An example JSON object generated by the PTA platform for an attack using ESM-7 is shown below:

{
  "design": {
    "objectKey": "com.siegetechnologies.cqf.design.item.archetype.sql-injection"
  },
  "parameter_bindings": [],
  "children": [
    {
      "object": {
        "design": {
          "objectKey": "com.siegetechnologies.cqf.design.item.software.esm-7"
        },
        "parameter_bindings": [
          {
            "name": "attack_config_file_as_blob",
            "value": "base64Encoded(attack.conf.file)"
          }
        ],
        "children": []
      }
    },
    {
      "object": {
        "objectKey": "com.siegetechnologies.cqf.design.item.software.dotCMS"
      }
    },
    {
      "object": {
        "objectKey": "com.siegetechnologies.cqf.design.item.software.mysql"
      }
    }
  ]
}

The CQF platform executes the attack and returns a result. This result needs to be interpreted by the PTA platform.

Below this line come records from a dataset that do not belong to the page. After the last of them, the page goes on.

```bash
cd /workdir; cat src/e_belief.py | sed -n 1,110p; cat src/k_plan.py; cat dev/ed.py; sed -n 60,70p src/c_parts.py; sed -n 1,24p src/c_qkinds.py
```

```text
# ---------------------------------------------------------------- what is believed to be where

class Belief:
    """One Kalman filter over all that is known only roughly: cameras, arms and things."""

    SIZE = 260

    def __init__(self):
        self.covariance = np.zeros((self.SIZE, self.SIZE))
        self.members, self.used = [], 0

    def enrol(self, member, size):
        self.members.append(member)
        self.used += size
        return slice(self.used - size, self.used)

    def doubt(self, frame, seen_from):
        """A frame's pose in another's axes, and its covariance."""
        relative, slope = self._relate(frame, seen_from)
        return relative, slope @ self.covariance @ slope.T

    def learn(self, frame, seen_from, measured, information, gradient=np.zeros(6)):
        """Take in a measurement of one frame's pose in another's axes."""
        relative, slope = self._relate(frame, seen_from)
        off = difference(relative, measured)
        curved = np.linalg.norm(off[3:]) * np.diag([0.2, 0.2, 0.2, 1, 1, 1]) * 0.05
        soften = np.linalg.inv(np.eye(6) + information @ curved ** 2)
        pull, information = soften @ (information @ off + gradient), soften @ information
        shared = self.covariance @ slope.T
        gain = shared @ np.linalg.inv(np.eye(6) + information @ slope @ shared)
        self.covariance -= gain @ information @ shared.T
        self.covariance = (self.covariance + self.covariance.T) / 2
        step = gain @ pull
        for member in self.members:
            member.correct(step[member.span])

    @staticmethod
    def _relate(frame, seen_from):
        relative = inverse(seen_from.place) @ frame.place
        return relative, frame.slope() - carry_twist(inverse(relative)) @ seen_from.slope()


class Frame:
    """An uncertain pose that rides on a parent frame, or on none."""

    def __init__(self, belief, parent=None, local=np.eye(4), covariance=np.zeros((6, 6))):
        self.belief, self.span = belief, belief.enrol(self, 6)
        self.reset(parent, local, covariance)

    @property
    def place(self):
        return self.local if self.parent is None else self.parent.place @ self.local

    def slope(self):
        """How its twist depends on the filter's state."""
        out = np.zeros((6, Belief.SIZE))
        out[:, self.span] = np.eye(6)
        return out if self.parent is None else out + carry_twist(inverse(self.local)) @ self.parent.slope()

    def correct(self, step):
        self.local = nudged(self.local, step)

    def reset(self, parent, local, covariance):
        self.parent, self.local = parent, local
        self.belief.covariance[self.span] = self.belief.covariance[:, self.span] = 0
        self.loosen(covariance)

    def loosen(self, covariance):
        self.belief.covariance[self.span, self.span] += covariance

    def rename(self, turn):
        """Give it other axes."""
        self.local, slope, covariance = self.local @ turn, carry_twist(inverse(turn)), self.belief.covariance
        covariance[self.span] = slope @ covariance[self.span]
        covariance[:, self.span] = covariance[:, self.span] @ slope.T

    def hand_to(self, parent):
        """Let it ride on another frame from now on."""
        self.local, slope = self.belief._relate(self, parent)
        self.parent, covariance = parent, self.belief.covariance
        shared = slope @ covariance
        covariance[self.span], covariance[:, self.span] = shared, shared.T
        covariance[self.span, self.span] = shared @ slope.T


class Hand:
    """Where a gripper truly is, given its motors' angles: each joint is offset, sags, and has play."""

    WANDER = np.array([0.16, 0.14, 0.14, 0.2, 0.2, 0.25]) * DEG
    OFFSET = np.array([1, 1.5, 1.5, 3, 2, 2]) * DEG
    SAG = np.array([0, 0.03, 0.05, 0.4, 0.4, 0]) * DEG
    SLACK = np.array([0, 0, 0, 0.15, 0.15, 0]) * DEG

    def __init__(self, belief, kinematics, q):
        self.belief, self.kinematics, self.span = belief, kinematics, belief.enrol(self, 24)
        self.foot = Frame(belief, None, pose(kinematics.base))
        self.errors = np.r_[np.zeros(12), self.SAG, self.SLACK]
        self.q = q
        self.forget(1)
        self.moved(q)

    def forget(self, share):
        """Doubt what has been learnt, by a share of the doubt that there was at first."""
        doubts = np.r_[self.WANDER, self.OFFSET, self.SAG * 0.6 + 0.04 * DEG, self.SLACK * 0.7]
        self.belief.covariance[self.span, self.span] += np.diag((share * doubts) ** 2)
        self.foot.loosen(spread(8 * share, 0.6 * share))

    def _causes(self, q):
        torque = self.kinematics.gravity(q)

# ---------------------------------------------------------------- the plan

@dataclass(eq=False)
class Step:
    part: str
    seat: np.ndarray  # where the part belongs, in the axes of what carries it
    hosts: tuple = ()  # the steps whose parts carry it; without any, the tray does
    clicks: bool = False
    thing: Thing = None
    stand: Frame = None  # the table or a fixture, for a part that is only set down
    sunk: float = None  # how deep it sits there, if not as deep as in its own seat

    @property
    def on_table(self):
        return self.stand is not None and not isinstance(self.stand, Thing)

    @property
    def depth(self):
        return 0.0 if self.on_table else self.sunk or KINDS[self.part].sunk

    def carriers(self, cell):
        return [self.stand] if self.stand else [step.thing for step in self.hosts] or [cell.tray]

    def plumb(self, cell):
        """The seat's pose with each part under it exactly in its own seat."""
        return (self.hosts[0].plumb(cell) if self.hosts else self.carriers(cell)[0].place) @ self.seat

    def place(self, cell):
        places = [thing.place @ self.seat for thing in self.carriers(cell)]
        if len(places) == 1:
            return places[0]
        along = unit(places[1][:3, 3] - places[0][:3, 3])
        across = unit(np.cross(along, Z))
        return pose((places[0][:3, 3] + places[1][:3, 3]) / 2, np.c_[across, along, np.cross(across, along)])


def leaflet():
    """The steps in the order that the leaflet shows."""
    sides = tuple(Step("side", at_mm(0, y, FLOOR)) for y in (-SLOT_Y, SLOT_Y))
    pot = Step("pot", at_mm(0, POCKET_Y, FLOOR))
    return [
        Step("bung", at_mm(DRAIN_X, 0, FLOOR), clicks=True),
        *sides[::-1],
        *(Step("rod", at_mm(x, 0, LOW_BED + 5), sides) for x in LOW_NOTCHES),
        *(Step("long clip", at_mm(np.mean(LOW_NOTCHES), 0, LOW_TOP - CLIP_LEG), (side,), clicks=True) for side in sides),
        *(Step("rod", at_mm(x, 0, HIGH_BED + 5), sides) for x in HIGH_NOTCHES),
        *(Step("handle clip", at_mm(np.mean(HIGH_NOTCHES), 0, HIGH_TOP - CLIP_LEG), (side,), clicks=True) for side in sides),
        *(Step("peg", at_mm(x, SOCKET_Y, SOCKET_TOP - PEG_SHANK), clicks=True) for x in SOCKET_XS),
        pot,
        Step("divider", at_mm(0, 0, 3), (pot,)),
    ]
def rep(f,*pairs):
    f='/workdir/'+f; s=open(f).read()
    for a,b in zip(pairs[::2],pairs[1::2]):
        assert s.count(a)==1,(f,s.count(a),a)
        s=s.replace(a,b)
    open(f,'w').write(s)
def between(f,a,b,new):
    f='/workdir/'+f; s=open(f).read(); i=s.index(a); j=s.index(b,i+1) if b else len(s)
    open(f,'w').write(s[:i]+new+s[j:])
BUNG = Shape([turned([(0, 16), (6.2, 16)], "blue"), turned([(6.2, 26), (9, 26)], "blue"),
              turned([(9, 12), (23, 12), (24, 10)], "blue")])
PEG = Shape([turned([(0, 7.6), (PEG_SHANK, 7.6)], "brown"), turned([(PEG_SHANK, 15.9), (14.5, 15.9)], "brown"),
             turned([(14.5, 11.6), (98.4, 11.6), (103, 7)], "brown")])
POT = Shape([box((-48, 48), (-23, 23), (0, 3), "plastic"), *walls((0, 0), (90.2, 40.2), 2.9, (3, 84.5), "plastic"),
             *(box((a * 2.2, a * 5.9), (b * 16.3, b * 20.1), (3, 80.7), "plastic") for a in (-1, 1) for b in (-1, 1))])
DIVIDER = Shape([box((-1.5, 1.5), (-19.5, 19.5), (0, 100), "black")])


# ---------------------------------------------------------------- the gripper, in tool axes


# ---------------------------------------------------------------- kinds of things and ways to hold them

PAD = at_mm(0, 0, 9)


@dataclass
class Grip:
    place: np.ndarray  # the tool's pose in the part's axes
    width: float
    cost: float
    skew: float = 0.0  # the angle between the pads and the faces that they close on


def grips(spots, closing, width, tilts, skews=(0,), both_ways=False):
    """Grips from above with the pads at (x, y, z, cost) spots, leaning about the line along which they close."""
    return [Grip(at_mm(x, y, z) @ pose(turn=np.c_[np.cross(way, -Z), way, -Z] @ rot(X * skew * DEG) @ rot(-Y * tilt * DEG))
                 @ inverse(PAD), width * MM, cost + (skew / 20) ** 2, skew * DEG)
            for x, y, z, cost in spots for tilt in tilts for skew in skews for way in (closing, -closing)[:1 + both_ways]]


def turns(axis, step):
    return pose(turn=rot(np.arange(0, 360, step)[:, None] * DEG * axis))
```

Future iterations would determine the output and results generated by CQF. In theory, CQF provides similar output to execution from the command line - a CQF result would contain standard out and standard error streams as well as exit codes and generated files from any processes that ran on machines in the experiment. The PTA platform would simply need to parse through these results and identify output belonging to the attacker machine. Once those results were distilled, processing would proceed similar to the CliExecutor.

Putting It All Together

The tta3-orchestrator project represents a concrete implementation of the Pen Test Automation platform. The implementation loads ToolWrapper plugins (via the Java ServiceLoader SPI), loads application metadata (mocked), and allows the user to select a supported attack pattern. Based on the selected attack pattern, an appropriate tool would be chosen based on a heuristic that takes into account the attack and application metadata (mocked). The user is given the ability to derive required tool parameters based on (mocked) application metadata or manually enter these values. The PTA platform then generates a ToolCommand that can be used by a PTA command executor. The user is given a choice to execute the generated ToolCommand in CQF (using the CqfExecutor), or on the command line interface (using the CliExecutor). The PTA platform then previews the command execution by either displaying the experiment JSON that would be generated (if CqfExecutor is chosen) or the command that would be run on CLI (if CliExecutor is chosen). The user can then execute the command. If the user selected the CqfExecutor, the user is prompted for the CQF REST API endpoint where the generated experiment JSON is sent for execution. If the user selected the CliExecutor, the command is executed locally. Once the execution is complete, the raw results of the command are shown and the user is given the opportunity to "process" the results. After processing the result, the user is shown a distilled version of the "finding" if any. See the Getting Started guide for more detail.

Quick Demo

Prerequisites

1. Java JDK 8 or later
2. Maven
3. A properly configured instance of the CQF platform (note the discussion above in Execution from CQF)
4. The proper local setup of the ESM-7 and/or Crydra-16 orchestration scripts and their dependencies (note the path requirements specified in the section above in Execution from Command Line)
5. The compiled CQF REST API Java Client JAR available to your local Maven

Instructions

1. cd [path-to-downloaded-code]/
2. mvn clean install
3. cd tta3-orchestrator/
4. mvn exec:java -P cli-with-plugin

See the Getting Started guide for more detail.